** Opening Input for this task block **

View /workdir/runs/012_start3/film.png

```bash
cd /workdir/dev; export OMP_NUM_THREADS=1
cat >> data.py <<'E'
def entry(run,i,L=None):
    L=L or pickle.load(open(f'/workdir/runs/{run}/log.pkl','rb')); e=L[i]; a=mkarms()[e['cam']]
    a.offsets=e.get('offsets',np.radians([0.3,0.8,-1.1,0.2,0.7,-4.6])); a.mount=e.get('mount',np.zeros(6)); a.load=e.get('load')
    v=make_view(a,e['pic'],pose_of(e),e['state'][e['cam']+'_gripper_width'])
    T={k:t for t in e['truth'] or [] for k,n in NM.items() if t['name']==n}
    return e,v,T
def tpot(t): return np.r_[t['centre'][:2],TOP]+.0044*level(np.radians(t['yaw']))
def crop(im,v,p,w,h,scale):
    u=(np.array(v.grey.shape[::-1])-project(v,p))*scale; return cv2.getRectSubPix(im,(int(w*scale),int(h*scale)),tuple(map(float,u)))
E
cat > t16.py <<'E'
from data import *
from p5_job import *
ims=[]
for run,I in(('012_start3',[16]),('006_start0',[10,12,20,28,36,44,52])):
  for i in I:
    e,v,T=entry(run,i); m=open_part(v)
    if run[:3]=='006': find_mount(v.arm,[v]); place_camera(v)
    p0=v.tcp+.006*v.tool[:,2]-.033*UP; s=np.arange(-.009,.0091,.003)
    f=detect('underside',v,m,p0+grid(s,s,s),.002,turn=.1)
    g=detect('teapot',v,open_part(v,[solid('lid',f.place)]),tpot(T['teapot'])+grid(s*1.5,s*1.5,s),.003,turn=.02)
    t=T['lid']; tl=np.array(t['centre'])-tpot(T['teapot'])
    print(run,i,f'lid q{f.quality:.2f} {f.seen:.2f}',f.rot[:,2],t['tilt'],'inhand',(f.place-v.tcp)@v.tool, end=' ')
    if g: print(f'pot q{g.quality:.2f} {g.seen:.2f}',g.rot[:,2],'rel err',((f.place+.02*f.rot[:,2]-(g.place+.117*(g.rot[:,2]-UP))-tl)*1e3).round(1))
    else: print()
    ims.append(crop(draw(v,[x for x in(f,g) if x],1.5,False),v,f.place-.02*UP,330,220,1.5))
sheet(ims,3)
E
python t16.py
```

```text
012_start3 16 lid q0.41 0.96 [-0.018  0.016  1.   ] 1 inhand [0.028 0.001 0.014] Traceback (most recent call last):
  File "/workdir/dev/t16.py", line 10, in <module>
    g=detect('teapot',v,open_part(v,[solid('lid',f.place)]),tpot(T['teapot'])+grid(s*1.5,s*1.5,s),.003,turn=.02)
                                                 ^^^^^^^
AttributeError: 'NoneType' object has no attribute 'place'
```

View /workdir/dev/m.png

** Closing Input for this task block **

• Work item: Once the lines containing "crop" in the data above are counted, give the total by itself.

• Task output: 2